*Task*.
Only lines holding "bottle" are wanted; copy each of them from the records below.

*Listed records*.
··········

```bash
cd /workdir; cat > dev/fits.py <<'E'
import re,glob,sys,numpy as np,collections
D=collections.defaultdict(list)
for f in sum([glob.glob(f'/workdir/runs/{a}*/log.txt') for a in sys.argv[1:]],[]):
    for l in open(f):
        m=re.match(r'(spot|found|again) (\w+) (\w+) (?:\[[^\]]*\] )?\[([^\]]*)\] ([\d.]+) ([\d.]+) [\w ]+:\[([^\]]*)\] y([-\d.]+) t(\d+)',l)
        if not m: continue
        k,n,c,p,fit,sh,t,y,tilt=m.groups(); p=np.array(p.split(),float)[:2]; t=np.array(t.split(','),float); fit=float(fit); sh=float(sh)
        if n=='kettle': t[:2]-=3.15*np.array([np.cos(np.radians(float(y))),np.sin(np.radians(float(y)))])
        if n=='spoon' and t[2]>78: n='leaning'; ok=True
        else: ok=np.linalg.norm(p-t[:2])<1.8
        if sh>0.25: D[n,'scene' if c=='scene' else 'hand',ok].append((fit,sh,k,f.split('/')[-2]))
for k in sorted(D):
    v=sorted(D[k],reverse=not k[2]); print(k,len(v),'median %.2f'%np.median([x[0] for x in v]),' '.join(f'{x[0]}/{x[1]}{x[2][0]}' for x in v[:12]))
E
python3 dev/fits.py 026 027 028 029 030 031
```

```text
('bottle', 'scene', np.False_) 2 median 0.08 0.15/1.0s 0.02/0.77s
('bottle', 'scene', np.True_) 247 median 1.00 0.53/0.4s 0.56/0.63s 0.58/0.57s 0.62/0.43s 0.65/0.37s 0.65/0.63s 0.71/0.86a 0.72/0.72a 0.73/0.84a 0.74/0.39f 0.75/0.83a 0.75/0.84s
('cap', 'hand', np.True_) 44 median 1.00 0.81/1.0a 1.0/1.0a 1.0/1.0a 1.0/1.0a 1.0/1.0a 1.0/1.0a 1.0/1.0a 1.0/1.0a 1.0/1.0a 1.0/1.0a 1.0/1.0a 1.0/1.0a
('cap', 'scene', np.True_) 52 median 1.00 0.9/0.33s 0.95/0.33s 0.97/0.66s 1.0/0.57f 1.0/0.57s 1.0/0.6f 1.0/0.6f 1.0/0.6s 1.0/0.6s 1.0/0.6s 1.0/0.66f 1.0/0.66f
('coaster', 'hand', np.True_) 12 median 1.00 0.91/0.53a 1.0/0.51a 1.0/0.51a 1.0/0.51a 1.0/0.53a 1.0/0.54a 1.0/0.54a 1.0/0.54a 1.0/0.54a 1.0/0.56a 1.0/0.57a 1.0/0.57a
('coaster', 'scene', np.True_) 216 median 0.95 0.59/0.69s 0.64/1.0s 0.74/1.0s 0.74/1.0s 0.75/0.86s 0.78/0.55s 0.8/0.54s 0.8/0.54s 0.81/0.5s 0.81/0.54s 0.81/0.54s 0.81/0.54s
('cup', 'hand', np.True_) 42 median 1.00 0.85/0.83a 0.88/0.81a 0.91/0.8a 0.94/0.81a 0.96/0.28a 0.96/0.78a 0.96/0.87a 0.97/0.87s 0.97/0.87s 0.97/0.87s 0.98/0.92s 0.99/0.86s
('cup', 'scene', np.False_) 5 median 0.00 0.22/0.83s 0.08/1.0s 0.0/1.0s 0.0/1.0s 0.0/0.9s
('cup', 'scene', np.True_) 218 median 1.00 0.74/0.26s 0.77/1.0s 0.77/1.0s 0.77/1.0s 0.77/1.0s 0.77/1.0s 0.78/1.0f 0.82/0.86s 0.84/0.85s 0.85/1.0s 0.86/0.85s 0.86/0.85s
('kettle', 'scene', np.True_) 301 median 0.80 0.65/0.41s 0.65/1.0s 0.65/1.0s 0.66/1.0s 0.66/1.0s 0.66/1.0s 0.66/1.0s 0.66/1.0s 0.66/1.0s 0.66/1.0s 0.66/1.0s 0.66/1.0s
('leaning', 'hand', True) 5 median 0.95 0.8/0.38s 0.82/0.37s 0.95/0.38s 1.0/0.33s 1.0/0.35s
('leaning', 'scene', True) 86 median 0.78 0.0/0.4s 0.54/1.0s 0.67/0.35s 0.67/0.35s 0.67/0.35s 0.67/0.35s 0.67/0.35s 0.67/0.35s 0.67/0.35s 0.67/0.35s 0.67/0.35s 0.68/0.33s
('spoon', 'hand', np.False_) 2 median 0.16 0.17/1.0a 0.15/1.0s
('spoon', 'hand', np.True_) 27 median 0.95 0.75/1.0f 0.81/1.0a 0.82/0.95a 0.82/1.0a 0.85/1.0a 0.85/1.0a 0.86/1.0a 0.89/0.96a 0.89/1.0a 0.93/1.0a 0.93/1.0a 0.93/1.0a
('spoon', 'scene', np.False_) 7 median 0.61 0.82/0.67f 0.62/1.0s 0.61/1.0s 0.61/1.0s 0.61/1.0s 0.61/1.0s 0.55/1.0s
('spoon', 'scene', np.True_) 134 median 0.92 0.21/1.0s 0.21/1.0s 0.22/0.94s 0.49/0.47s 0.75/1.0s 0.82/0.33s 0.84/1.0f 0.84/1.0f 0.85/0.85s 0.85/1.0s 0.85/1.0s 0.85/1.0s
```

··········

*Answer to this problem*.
('bottle', 'scene', np.False_) 2 median 0.08 0.15/1.0s 0.02/0.77s
('bottle', 'scene', np.True_) 247 median 1.00 0.53/0.4s 0.56/0.63s 0.58/0.57s 0.62/0.43s 0.65/0.37s 0.65/0.63s 0.71/0.86a 0.72/0.72a 0.73/0.84a 0.74/0.39f 0.75/0.83a 0.75/0.84s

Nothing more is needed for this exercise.